Dulu Menolak, Sekarang Melunak
Anggota KBRS Hadiri Harmonisasi Budaya Jatim di Jabar
SURABAYA – Komunitas Bambu Runcing Surabaya (KBRS) sempat menolak perubahan nama Jalan Gunungsari dan Dinoyo yang digagas Gubernur Jatim Soekarwo. Awal Maret lalu mereka menyebarkan poster bertulisan ’’Tolak Pergantian Nama-Nama Jalan di Surabaya, Jangan Kaburkan Sejarah Surabaya’.’
Namun, sejumlah anggota komunitas itu justru tampak hadir dalam acara Harmonisasi Budaya Jatim-Jabar di Bandung pada Jumat (11/5). ’’Bagi saya pribadi, Indonesia butuh kebersamaan. Saya kira harus ada sikap membuka ruang untuk dialog, kemudian lapang dada,’’ ujar Isa Ansori, salah seorang pentolan KBRS.
Sekretaris Lembaga Perlindungan Anak Indonesia (LPAI) Jatim tersebut menambahkan, pihaknya juga diminta Pemprov Jatim untuk memberikan pendapat dalam menyelesaikan polemik perubahan nama jalan tersebut.
Perubahan nama jalan itu diusulkan untuk menyudahi perseteruan antara etnis Jawa dan Sunda sejak Perang Bubat pada abad ke-14. Hubungan kedua etnis diharapkan terjalin lebih erat setelah adanya harmonisasi budaya. ’’Ada niat baik untuk membuka diri. Konteks Indonesia tidak harus saya dan Anda,’’ lanjut Isa.
Dia menganggap dialog antara KBRS dan Pemprov Jatim adalah hal lumrah. Dia mencontohkan Bung Karno yang berdialog dengan berbagai pihak dalam pembentukan Badan Penyelidik Usaha Persiapan Kemerdekaan Indonesia (BPUPKI).
Anggota Komisi C DPRD Surabaya Vinsensius Awey menyayangkan sikap komunitas yang berbalik arah itu. Dia mengungkapkan, dialog tersebut seharusnya dilakukan dalam rapat panitia khusus (pansus) di DPRD Surabaya. ’’Dialog itu seharusnya bukan dengan pemprov. Sebab, perubahan nama jalan itu harus seizin wali kota atas persetujuan DPRD Surabaya,’’ jelasnya.

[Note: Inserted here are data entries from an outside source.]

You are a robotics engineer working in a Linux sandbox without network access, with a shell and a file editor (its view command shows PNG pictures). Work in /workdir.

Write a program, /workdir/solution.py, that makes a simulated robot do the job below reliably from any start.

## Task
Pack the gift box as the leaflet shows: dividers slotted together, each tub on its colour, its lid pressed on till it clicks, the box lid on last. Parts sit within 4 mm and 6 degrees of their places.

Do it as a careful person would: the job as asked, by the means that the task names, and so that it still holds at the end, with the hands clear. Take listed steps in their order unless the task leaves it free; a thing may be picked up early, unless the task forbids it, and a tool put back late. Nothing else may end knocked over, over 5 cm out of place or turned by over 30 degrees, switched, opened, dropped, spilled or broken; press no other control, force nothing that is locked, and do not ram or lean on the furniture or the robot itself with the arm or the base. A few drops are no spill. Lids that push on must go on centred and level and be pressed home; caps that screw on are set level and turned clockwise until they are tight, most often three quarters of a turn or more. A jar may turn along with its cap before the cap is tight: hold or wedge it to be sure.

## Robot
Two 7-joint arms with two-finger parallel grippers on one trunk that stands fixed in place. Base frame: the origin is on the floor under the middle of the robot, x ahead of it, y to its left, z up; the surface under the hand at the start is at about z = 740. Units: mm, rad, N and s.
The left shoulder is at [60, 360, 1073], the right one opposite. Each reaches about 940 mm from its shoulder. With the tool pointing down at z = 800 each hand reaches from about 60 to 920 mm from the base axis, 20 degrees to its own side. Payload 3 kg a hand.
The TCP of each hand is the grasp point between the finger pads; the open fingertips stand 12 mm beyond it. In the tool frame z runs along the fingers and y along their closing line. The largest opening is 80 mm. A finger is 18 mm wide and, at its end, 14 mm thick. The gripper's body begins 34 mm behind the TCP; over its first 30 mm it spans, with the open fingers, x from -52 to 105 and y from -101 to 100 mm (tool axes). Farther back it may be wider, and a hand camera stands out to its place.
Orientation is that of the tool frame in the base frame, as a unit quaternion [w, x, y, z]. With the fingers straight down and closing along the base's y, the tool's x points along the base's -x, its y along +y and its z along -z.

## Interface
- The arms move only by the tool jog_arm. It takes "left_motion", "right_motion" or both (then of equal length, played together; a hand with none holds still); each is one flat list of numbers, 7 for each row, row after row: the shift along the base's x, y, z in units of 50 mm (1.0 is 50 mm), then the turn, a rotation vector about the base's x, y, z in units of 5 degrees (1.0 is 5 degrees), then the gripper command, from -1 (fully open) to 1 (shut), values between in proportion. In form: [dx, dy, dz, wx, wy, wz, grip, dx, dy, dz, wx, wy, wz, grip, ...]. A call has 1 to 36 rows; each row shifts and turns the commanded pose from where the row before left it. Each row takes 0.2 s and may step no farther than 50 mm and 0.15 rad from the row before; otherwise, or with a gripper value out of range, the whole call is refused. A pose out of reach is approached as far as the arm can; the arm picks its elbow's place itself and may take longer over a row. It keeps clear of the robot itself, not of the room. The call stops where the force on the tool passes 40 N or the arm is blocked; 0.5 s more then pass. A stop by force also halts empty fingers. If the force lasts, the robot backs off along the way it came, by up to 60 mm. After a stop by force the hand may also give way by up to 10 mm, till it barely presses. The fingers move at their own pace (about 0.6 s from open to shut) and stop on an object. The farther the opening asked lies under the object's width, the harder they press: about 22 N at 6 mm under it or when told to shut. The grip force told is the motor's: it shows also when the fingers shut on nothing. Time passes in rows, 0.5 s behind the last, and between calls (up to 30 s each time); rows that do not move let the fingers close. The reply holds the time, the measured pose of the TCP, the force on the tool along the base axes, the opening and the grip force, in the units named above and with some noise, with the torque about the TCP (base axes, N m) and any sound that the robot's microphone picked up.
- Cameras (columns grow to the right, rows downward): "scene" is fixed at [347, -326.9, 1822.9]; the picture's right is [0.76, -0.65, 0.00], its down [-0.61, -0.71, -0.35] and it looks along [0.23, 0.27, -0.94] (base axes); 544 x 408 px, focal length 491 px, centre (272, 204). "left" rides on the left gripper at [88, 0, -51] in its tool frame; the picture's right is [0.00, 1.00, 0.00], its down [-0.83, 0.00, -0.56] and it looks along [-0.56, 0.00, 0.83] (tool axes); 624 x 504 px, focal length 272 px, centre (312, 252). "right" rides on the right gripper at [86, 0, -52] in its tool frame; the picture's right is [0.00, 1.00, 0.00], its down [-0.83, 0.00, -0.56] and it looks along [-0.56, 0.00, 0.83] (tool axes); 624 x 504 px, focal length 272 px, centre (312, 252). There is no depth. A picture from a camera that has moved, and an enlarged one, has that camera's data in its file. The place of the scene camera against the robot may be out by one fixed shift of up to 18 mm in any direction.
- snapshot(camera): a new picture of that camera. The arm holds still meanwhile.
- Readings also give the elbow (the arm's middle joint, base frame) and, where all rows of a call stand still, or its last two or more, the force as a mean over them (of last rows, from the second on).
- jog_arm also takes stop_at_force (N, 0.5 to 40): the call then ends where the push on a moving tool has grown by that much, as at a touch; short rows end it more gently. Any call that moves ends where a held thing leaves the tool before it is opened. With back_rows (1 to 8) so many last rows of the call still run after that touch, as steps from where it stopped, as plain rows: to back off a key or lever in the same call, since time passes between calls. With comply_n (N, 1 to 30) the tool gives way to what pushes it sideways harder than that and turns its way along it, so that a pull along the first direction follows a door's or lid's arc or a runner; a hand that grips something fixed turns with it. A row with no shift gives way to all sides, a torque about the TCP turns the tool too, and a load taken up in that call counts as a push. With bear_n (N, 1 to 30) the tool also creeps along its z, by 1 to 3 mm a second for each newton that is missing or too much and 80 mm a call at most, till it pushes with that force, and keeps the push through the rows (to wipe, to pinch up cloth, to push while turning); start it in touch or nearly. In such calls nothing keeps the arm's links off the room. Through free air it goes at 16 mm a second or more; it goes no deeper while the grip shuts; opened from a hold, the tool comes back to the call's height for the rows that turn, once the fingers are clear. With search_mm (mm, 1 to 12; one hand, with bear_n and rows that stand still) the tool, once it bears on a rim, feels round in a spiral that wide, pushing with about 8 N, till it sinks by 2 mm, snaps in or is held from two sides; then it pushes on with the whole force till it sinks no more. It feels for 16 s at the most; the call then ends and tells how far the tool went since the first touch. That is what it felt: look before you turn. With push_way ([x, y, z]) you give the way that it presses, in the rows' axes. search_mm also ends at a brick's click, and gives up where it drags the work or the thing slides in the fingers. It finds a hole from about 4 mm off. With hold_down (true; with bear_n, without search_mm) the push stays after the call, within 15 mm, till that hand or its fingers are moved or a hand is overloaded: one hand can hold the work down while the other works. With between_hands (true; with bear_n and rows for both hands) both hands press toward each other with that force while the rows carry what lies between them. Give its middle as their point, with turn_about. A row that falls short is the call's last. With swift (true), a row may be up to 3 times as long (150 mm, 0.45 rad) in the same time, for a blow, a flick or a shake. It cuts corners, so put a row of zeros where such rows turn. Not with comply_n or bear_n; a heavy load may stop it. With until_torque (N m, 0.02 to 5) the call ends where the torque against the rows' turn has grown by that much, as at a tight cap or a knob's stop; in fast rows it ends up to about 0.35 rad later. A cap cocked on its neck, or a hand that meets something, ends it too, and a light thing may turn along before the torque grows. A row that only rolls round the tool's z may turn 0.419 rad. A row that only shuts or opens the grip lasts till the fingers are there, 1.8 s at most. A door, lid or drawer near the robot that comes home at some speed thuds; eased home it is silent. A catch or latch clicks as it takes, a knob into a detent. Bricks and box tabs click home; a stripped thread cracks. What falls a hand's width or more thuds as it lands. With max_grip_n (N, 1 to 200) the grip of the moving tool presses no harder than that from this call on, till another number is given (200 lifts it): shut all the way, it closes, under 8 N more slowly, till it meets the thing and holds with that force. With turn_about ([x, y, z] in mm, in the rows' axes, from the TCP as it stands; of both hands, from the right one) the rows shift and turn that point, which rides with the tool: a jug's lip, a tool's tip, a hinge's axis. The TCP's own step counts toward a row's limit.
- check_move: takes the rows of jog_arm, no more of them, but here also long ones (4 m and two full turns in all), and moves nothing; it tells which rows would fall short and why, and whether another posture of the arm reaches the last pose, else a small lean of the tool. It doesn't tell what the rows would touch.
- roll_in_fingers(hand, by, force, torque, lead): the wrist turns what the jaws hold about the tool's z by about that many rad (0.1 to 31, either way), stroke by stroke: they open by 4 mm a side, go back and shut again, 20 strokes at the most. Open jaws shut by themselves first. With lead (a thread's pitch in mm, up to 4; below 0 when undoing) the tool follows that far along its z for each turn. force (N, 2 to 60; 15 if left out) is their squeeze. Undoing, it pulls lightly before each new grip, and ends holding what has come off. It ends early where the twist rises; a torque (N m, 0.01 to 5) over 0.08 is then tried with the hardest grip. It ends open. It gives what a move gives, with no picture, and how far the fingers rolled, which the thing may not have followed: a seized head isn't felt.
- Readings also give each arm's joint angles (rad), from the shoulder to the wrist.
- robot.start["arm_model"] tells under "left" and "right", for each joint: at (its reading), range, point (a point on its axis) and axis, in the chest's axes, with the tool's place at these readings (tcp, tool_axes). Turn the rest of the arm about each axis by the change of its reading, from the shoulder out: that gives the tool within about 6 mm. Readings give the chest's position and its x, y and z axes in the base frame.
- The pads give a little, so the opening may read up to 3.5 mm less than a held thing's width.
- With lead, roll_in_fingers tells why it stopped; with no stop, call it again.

Pemkot telah mengirimkan draf perubahan nama jalan tersebut lengkap dengan usul revisi Perda Nomor 2 Tahun 1975 tentang pemberian nama-nama untuk jalan, tempat rekreasi, taman, dan tempat lainnya.
Awey menerangkan, perubahan nama jalan juga perlu mendapat persetujuan dari masyarakat sekitar. Sebab, merekalah yang bakal diribetkan oleh urusan administratif. Ganti alamat berarti harus mengganti seluruh data kependudukan, asuransi, hingga perbankan.
Dia menekankan, pihak yang menolak perubahan nama jalan tidak berarti menolak harmonisasi budaya. Menurut Awey, ada cara yang lebih baik ketimbang mengganti nama jalan yang bernilai sejarah tinggi. ’’Saya kira bangun monumen itu lebih elegan. Tidak akan ada yang mempermasalahkan,’’ ujarnya.